Deux ans plus tard, la majeure partie de l'Égypte avait été prise par l'armée Rashidun. Le calife Othman autorisa les gouverneurs régionaux à étendre leurs territoires de manière autonome. En 646, une importante contre-attaque byzantine à Alexandrie fut repoussée avec l'aide des habitants, qui n'eurent aucun scrupule à se battre contre leurs anciens bourreaux. Une partie de la bande nord-africaine au-delà de Tripoli fut également arrachée au contrôle byzantin après une victoire décisive lors de la bataille de Sufetula (647), en Tunisie actuelle .
Opérations Navales en Méditerranée
Maîtres en matière de construction navale, les Syriens furent employés pour créer une formidable flotte Rachidun destinée à défier l'autorité byzantine en Méditerranée. Après avoir vaincu la flotte byzantine qui tentait de reprendre Alexandrie (646), les Musulmans passèrent à l'offensive. Chypre tomba en 649, suivie de Rhodes en 654, et en 655, l'autorité navale byzantine fut écrasée par une victoire à la bataille des mâts (ou de Phoenix, près d'Antalya, Turquie). Les musulmans exercèrent un contrôle incontesté sur la Méditerranée et envoyèrent des raids jusqu'en Crète et en Sicile.

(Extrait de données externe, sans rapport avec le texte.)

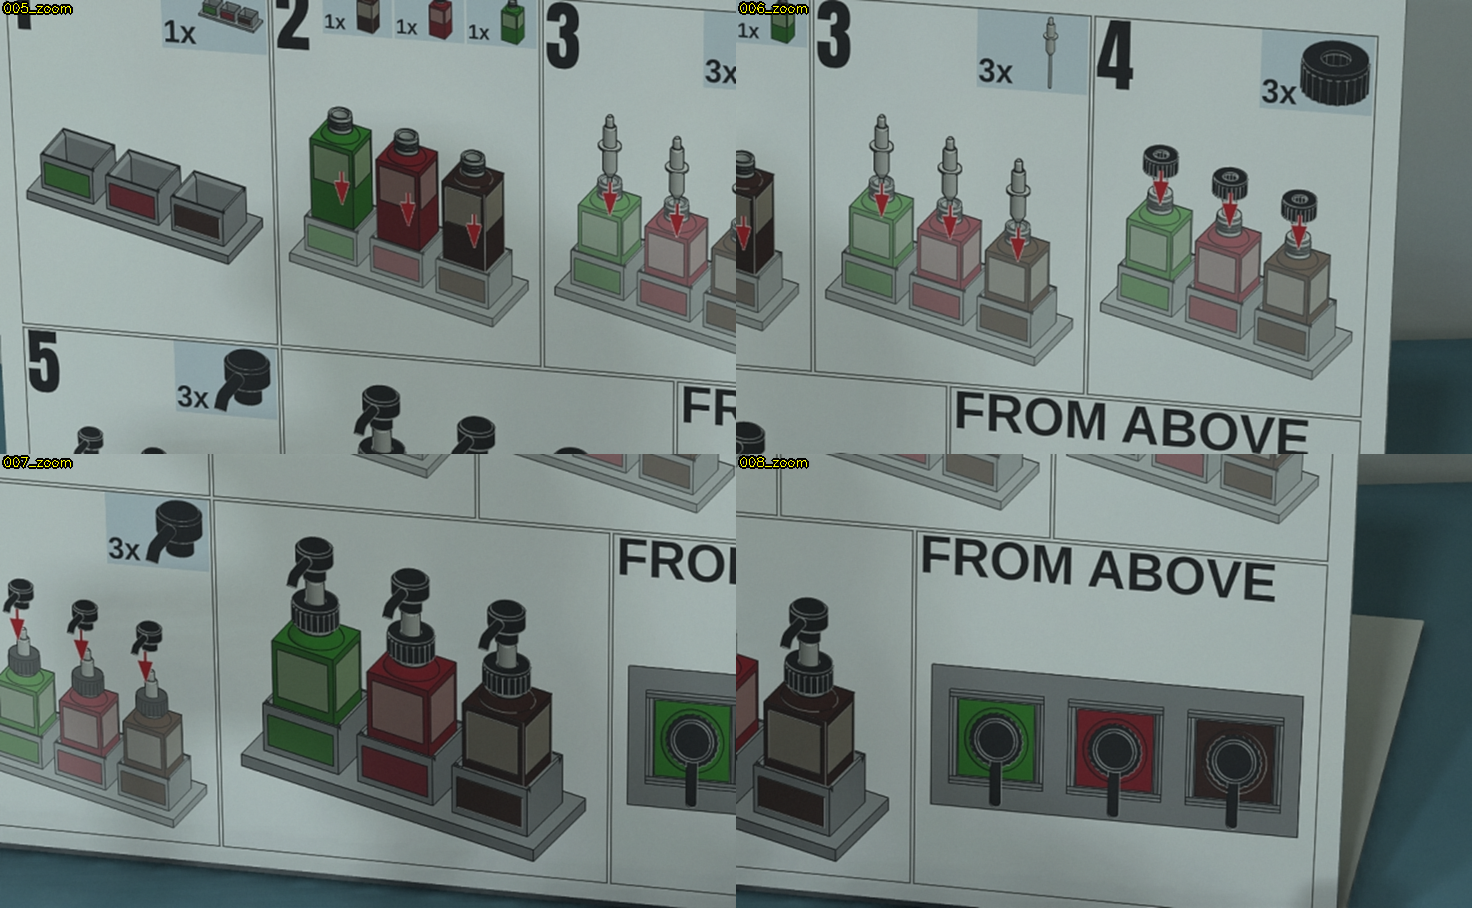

Conséquences et Conclusion
À son apogée, le royaume du califat Rashidun s'étendait d'une partie de l'Afrique du Nord à l'ouest à une partie du Pakistan moderne à l'est, incluant plusieurs îles de la Méditerranée. Le califat était une force avec laquelle il fallait compter et représentait l'influence la plus importante dans la région. Cette expansion initiale s'arrêta en 656 avec l'assassinat de sang-froid du calife Othman ibn Afan par des soldats renégats. Son successeur, Ali ibn Abi Talib (r. de 656 à 661), passa tout son règne à tenter de rétablir l'ordre dans un royaume plongé dans le tumulte connu sous le nom de première Fitna, ou Grande Discorde (656-661). Le calife Ali fut ensuite assassiné par un groupe radical appelé les Kharijites en 661. À sa mort, le gouverneur de Syrie et son rival, Muawiya, prirent le pouvoir et donnèrent naissance à la dynastie des Omeyyades (661-750), qui, après avoir connu quelques troubles initiaux, reprit les conquêtes initiales.

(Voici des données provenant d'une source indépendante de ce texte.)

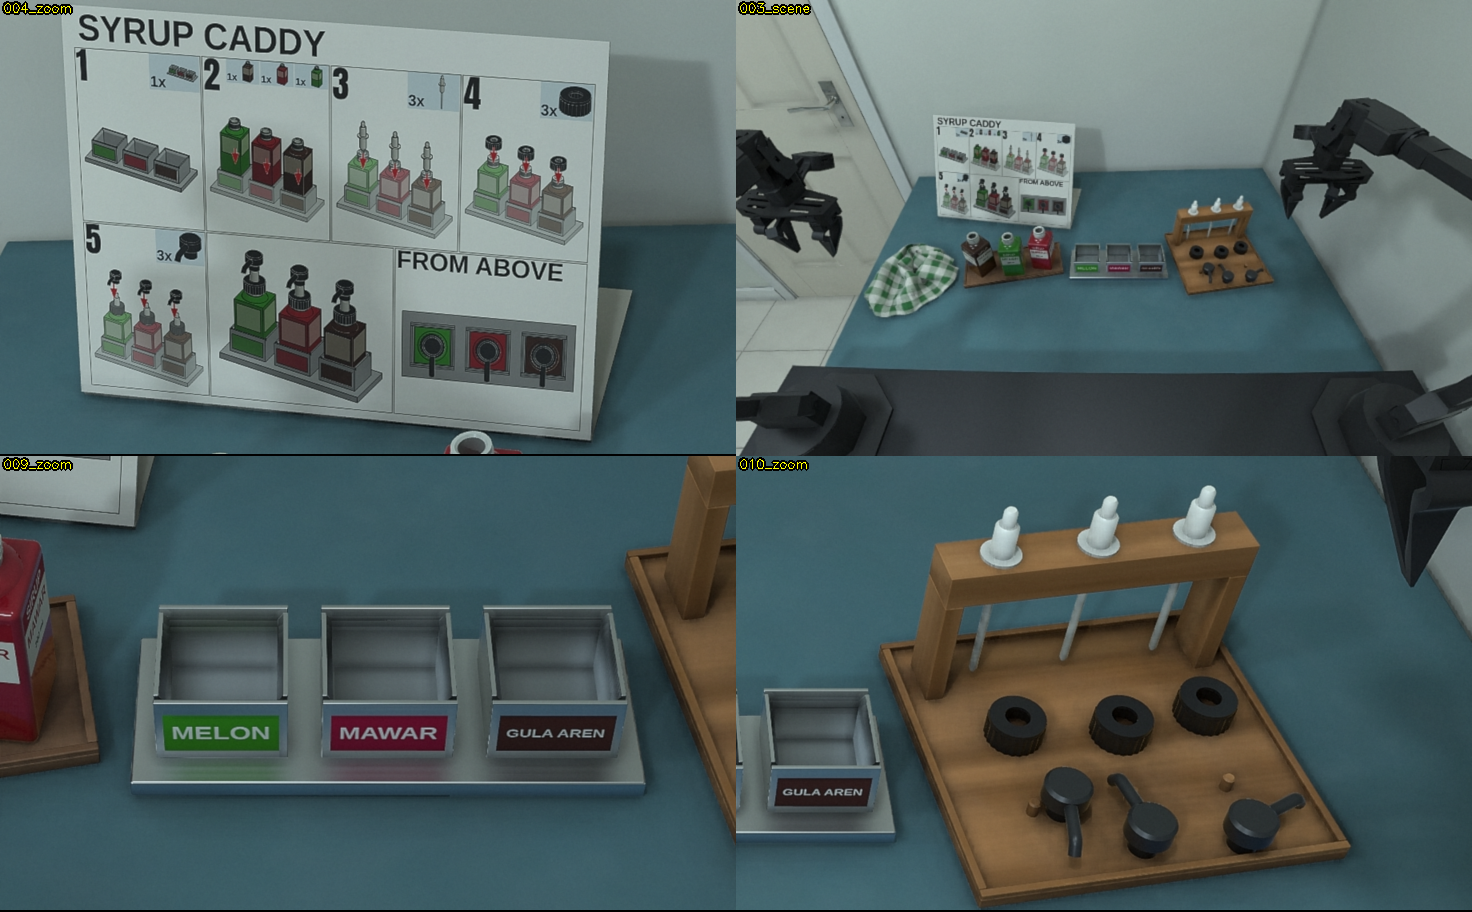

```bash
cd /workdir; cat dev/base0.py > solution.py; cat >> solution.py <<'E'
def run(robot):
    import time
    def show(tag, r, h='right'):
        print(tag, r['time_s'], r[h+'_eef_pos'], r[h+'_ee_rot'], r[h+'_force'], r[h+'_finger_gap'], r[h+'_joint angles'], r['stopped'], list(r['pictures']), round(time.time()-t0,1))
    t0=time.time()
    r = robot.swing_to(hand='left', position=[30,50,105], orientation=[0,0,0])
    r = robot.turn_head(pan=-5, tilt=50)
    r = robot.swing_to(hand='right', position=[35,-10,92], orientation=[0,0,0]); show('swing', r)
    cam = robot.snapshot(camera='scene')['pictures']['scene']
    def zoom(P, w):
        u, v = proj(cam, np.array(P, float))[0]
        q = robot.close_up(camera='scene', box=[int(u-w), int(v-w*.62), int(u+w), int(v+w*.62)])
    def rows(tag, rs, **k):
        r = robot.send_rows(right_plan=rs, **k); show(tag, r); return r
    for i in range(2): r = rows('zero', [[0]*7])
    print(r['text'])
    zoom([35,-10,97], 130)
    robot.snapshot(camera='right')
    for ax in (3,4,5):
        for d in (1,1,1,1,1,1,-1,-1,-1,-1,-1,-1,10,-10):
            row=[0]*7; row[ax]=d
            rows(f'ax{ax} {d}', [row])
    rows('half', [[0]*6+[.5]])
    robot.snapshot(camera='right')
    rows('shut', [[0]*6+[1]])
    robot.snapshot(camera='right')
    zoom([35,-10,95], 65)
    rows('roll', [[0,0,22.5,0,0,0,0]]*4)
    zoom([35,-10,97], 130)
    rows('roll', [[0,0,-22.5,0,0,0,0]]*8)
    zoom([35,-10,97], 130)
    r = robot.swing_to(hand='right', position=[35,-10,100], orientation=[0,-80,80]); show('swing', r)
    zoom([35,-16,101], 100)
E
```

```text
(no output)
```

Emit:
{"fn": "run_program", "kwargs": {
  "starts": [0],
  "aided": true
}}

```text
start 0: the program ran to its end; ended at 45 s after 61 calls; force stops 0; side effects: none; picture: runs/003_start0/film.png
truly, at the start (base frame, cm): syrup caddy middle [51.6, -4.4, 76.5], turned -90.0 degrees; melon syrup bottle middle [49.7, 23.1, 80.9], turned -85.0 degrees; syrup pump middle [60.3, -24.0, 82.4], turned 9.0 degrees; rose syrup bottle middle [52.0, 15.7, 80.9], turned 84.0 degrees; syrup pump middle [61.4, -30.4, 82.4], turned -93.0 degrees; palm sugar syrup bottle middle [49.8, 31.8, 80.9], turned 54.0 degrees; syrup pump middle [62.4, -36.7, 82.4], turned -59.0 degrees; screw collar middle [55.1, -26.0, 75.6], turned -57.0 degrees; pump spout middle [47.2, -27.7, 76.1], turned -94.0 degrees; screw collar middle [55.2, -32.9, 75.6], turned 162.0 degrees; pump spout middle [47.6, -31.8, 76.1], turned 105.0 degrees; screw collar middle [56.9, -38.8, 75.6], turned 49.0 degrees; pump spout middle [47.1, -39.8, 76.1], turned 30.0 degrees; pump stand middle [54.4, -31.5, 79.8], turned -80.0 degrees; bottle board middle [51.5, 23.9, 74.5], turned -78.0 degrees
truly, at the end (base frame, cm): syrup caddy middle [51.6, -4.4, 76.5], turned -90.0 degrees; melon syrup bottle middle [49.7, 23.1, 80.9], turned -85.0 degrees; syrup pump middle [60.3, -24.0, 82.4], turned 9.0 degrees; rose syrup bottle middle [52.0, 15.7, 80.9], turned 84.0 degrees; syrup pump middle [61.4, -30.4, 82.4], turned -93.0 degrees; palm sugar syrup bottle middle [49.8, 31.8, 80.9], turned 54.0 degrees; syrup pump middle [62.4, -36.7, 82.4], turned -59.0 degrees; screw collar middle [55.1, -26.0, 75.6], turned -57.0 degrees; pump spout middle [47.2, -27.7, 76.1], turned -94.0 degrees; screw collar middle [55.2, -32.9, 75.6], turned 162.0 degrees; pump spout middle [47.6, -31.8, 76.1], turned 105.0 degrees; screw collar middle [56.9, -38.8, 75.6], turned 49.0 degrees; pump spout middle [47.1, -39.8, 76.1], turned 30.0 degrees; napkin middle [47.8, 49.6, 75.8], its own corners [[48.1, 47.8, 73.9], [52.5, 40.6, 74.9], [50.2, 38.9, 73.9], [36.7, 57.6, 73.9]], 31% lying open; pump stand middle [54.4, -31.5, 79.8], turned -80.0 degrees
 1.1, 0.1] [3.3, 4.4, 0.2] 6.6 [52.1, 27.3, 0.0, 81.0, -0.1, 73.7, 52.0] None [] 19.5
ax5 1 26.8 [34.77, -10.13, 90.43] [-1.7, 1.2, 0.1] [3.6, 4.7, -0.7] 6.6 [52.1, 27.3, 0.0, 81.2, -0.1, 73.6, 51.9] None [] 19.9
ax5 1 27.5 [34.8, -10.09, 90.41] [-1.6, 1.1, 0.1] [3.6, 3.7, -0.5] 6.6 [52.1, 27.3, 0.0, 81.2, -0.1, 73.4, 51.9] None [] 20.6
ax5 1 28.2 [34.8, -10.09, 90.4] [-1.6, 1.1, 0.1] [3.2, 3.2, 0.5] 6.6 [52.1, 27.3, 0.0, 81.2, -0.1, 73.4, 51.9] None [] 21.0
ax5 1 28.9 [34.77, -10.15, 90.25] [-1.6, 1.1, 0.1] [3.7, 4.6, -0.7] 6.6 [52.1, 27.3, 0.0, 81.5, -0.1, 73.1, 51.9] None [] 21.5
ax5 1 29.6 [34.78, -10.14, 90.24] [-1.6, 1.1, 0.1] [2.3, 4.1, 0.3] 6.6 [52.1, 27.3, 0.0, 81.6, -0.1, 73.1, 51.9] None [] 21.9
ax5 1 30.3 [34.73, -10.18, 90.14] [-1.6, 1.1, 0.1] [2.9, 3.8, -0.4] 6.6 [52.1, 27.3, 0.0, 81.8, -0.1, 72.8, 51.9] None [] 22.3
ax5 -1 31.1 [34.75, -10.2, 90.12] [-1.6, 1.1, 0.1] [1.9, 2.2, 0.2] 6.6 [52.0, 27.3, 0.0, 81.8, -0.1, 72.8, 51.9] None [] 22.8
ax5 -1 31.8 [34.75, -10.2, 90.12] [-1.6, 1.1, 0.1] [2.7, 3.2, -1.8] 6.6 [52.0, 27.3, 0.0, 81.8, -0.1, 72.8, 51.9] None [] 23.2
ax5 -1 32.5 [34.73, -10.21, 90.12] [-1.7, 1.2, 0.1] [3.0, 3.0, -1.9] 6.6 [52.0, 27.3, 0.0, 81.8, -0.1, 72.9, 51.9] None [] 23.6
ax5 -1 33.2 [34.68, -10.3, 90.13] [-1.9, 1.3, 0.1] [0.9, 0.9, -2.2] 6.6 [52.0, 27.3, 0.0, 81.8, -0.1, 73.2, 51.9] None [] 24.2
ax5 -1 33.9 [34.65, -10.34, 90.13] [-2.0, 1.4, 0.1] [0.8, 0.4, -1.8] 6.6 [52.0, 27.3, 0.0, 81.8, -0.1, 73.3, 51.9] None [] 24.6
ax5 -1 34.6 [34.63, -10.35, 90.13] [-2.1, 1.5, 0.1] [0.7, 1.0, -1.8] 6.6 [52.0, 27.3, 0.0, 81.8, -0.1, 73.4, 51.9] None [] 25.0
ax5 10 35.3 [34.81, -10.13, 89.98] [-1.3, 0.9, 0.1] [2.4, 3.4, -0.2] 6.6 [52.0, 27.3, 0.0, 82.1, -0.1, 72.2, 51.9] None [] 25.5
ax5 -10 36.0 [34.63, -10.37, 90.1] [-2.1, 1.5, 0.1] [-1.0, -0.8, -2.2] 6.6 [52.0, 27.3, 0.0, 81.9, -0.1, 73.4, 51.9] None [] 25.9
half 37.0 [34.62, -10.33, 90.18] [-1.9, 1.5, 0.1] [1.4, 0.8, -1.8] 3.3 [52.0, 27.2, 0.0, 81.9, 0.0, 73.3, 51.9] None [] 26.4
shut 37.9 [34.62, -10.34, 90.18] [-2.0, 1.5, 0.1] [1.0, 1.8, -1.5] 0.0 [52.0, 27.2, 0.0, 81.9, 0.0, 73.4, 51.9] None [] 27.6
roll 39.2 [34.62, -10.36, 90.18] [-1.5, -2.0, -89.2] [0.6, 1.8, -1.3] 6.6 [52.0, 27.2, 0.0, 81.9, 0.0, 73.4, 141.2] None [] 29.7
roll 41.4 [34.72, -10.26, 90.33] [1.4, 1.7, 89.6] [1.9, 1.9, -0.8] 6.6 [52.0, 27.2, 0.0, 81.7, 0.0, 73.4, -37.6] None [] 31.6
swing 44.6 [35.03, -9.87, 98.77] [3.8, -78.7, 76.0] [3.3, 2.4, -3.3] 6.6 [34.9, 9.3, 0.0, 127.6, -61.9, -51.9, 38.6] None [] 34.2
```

Les Byzantins et les Sassanides étaient des superpuissances à leur époque, mais des années de guerre avaient affaibli ces deux titans. En outre, on ne s'attendait pas à ce que les Arabes représentent une quelconque menace pour eux, car ces habitants désunis du désert n'avaient ni le nombre ni la volonté de se confronter à un empire. La situation changea cependant lorsque la péninsule arabique fut réunie sous la bannière de l'Islam en 633. Libérés des querelles intestines qui les avaient accablés pendant des siècles, les Arabes dirigèrent leur potentiel vers leurs voisins. Ils considéraient qu'une guerre juste était un combat sacré et que si la mort devait les emporter, ils seraient immortalisés en tant que martyrs.
Une telle détermination n'existait pas chez leurs ennemis. Les deux empires employaient des mercenaires, et ces hommes n'éprouvaient pas pour leur État-client la même passion que les Arabes pour le califat. En outre, une armée multiethnique manquait de la cohérence conférée par une foi unique et un sentiment national unifié. Mais la peine la plus destructrice à laquelle ces empires ont dû faire face était peut-être liée à la façon dont ils traitaient leur peuple dans leurs provinces. Lorsque les armées Rashidun déferlèrent sur ces régions, leurs effectifs furent gonflés par des volontaires enthousiastes, et nombre de ceux qui ne combattaient pas les soutenaient indirectement. Les Arabes eurent également la chance miraculeuse de compter dans leurs rangs des chefs militaires compétents tels que Khalid ibn al-Walid. L'expansion musulmane précoce fut assurée à la fois par la force que les Arabes trouvèrent dans l'Islam et par les circonstances dans lesquelles elle se déroula.